Hernandez's group hasn't alleged the U.S. couple who adopted the girl knew anything about her being kidnapped.
Anyeli Hernandez Rodriguez was born Oct. 1, 2004, the second child of Rodriguez, a housewife, and her bricklayer husband, Dayner Orlando Hernandez.
The girl disappeared Nov. 3, 2006, as Rodriguez was distracted while opening the door to their house in a working class suburb, San Miguel Petapa.
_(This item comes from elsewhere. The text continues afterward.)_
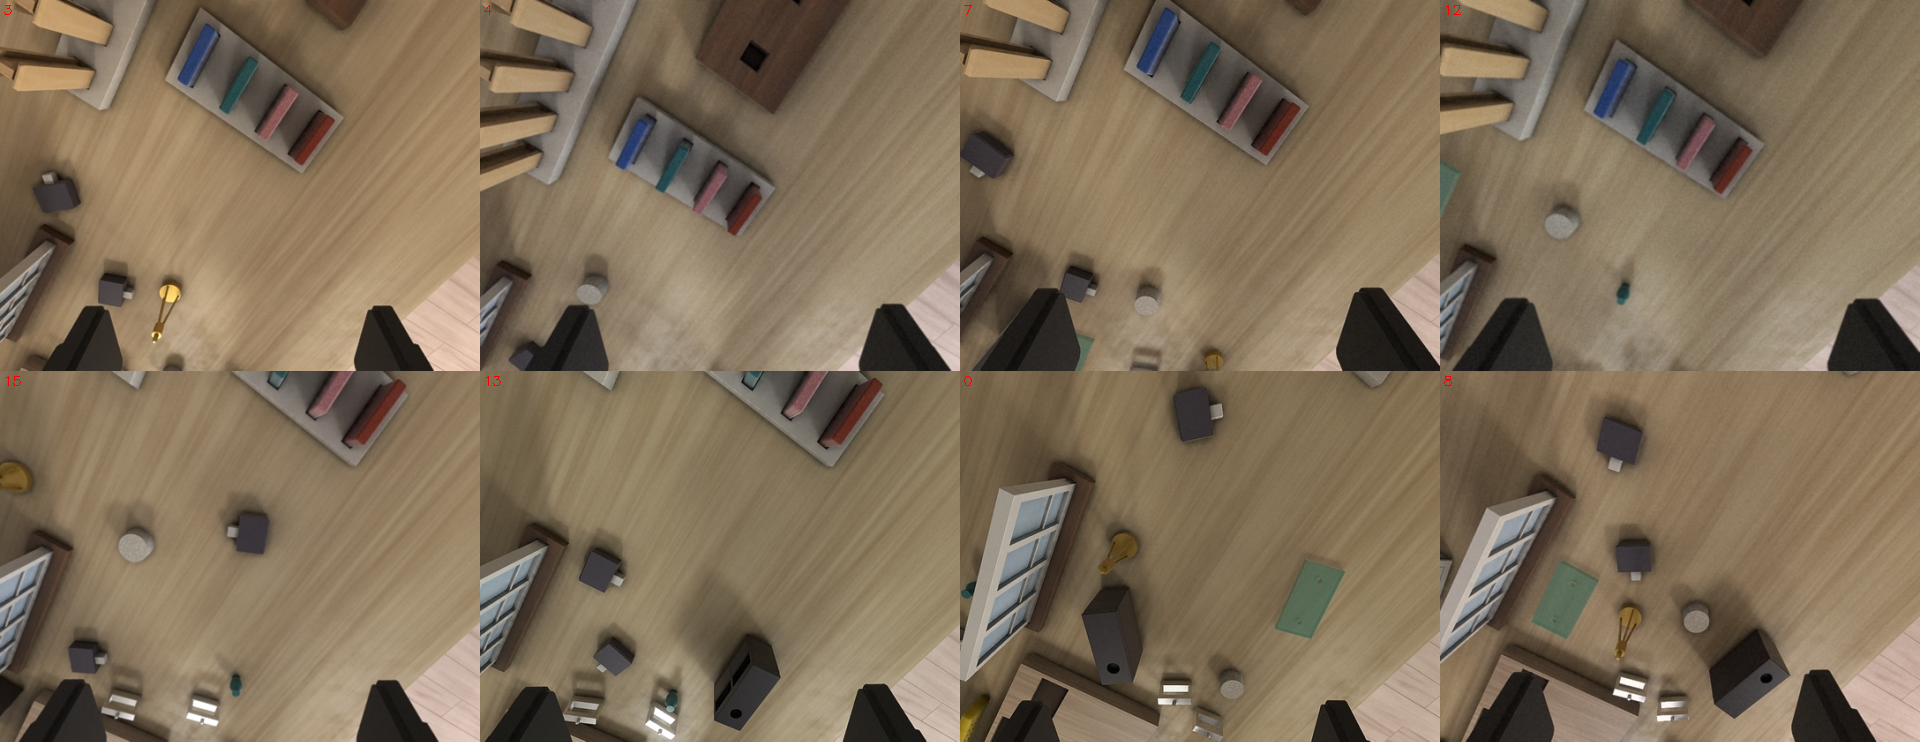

She turned to see a woman whisk the girl, then 2 years old, away in a taxi.
Rodriguez spent over a year at an adoption agency before being adopted by the U.S. family.
Guatemala's quick adoptions once made this Central American nation of 14 million people a top source of children for the U.S., leading or ranking second only to China with about 4,000 adoptions a year.
But the Guatemalan government suspended adoptions in late 2007 after widespread cases of fraud, including falsified paperwork, fake birth certificates and charges of baby theft — though they still allowed many adoptions already in process to go ahead.
The International Commission Against Impunity in Guatemala, a U.N.-created agency prosecuting organized crime cases in Guatemala, has reviewed more than 3,000 adoptions completed or in process and found nearly 100 grave irregularities.
Guatemalan authorities have prosecuted three people on charges relating to the alleged abduction.